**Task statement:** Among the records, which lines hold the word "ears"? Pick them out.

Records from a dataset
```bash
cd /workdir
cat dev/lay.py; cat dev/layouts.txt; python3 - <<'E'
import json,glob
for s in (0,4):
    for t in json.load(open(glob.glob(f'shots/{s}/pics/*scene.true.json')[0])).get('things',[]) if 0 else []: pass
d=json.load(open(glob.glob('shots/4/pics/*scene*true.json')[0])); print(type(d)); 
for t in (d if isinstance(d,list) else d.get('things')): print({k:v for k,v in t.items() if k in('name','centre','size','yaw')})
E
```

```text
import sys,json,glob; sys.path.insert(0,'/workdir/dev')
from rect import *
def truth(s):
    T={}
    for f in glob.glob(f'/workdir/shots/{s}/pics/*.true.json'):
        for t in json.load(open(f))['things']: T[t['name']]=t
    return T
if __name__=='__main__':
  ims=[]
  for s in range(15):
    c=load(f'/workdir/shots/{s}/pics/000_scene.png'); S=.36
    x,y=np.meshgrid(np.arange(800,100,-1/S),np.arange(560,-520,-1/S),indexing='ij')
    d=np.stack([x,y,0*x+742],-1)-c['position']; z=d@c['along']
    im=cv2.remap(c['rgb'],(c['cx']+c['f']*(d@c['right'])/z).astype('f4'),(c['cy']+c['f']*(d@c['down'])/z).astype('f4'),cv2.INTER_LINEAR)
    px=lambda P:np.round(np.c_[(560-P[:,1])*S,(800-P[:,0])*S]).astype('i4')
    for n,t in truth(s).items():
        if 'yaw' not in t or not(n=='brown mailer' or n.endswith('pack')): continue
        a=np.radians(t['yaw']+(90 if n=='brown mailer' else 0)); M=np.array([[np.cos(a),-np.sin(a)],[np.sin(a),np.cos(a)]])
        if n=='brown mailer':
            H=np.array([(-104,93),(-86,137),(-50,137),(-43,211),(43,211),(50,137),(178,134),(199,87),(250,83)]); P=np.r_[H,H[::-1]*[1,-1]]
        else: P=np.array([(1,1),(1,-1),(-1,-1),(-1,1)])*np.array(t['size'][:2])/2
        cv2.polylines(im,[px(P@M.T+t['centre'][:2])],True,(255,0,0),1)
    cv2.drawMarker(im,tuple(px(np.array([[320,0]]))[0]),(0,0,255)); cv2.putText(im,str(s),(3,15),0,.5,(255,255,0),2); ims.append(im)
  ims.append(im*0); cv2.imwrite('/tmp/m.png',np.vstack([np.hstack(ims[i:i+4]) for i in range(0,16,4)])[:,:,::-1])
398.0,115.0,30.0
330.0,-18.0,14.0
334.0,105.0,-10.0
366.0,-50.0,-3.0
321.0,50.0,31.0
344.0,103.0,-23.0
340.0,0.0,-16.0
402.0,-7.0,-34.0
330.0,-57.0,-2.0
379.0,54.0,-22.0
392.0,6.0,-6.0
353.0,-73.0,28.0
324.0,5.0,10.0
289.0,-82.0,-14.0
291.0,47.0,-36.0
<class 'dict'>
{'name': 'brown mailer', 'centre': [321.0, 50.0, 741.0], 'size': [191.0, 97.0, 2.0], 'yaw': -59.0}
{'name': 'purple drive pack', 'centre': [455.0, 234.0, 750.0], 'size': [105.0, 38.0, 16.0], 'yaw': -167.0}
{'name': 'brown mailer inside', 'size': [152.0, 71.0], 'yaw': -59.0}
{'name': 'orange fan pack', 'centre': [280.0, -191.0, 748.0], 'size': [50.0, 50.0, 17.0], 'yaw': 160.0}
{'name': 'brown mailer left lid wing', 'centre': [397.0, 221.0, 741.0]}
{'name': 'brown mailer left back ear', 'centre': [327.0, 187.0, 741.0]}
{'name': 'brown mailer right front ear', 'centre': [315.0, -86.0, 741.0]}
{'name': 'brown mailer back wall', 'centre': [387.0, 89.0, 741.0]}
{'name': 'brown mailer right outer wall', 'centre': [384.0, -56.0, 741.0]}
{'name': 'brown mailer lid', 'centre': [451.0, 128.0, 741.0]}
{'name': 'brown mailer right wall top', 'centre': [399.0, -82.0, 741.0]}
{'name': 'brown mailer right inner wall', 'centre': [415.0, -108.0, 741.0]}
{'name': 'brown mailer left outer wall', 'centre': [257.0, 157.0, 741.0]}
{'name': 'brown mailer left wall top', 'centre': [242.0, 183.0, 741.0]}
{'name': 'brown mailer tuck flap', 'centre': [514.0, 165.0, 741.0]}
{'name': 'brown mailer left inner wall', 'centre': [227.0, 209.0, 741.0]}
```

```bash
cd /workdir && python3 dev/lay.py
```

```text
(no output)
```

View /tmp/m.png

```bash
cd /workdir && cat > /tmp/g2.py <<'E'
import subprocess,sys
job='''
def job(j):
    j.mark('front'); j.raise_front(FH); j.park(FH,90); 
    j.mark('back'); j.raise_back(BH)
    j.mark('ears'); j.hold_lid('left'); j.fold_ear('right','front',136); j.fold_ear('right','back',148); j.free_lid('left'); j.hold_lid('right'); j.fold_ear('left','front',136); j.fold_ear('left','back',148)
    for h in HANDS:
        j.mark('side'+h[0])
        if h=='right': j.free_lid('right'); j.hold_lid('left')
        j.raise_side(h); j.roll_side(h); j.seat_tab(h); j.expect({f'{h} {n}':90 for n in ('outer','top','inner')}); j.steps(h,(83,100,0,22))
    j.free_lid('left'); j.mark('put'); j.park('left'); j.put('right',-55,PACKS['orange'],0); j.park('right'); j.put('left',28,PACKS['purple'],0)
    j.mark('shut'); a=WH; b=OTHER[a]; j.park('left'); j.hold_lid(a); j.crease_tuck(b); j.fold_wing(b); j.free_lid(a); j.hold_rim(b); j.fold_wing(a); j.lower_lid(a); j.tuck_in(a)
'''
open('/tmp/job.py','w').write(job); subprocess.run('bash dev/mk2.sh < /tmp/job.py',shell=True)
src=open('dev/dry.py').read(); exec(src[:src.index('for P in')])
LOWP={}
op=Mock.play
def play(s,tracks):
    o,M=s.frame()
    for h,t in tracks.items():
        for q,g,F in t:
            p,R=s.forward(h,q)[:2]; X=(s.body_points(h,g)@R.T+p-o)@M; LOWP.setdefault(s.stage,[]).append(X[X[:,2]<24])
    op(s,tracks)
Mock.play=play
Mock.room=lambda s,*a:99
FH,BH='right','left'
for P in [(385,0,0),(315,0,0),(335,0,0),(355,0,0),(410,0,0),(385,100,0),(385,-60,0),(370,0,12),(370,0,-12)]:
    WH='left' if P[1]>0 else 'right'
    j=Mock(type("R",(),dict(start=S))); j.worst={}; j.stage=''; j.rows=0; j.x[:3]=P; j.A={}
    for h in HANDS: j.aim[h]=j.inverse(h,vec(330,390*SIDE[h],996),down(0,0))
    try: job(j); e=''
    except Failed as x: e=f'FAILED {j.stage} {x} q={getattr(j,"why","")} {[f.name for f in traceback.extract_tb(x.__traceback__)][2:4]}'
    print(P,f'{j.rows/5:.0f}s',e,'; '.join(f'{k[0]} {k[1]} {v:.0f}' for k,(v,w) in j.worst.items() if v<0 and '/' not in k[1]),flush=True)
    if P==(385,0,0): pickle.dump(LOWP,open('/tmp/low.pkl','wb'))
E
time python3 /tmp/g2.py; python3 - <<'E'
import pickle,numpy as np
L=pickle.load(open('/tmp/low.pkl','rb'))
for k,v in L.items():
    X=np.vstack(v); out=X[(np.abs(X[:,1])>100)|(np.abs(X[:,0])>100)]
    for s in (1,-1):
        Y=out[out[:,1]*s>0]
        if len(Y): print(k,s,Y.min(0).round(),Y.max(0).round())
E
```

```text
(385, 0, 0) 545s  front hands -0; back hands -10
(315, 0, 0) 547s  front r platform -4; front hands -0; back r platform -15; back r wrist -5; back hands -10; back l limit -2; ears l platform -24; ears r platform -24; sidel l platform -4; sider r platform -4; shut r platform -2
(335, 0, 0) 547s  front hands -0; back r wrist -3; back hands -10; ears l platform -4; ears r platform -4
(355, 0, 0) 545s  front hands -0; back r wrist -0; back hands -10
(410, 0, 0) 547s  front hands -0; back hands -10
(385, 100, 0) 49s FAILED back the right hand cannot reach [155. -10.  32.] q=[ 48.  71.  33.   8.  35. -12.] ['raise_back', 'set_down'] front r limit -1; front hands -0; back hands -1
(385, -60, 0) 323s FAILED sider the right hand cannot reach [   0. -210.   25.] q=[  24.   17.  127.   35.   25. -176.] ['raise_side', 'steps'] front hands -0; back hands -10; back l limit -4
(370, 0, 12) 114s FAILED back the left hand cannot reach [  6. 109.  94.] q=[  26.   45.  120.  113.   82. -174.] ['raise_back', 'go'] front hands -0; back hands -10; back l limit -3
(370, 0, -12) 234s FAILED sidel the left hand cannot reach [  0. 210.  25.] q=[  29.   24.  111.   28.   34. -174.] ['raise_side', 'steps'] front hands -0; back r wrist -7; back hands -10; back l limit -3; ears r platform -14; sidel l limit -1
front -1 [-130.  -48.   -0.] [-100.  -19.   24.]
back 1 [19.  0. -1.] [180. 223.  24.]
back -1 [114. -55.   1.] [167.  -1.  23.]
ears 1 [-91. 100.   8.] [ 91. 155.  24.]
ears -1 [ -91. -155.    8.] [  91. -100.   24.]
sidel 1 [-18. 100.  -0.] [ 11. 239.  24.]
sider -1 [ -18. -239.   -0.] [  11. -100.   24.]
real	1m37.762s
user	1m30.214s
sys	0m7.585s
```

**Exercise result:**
    j.mark('ears'); j.hold_lid('left'); j.fold_ear('right','front',136); j.fold_ear('right','back',148); j.free_lid('left'); j.hold_lid('right'); j.fold_ear('left','front',136); j.fold_ear('left','back',148)
(315, 0, 0) 547s  front r platform -4; front hands -0; back r platform -15; back r wrist -5; back hands -10; back l limit -2; ears l platform -24; ears r platform -24; sidel l platform -4; sider r platform -4; shut r platform -2
(335, 0, 0) 547s  front hands -0; back r wrist -3; back hands -10; ears l platform -4; ears r platform -4
(370, 0, -12) 234s FAILED sidel the left hand cannot reach [  0. 210.  25.] q=[  29.   24.  111.   28.   34. -174.] ['raise_side', 'steps'] front hands -0; back r wrist -7; back hands -10; back l limit -3; ears r platform -14; sidel l limit -1
ears 1 [-91. 100.   8.] [ 91. 155.  24.]
ears -1 [ -91. -155.    8.] [  91. -100.   24.]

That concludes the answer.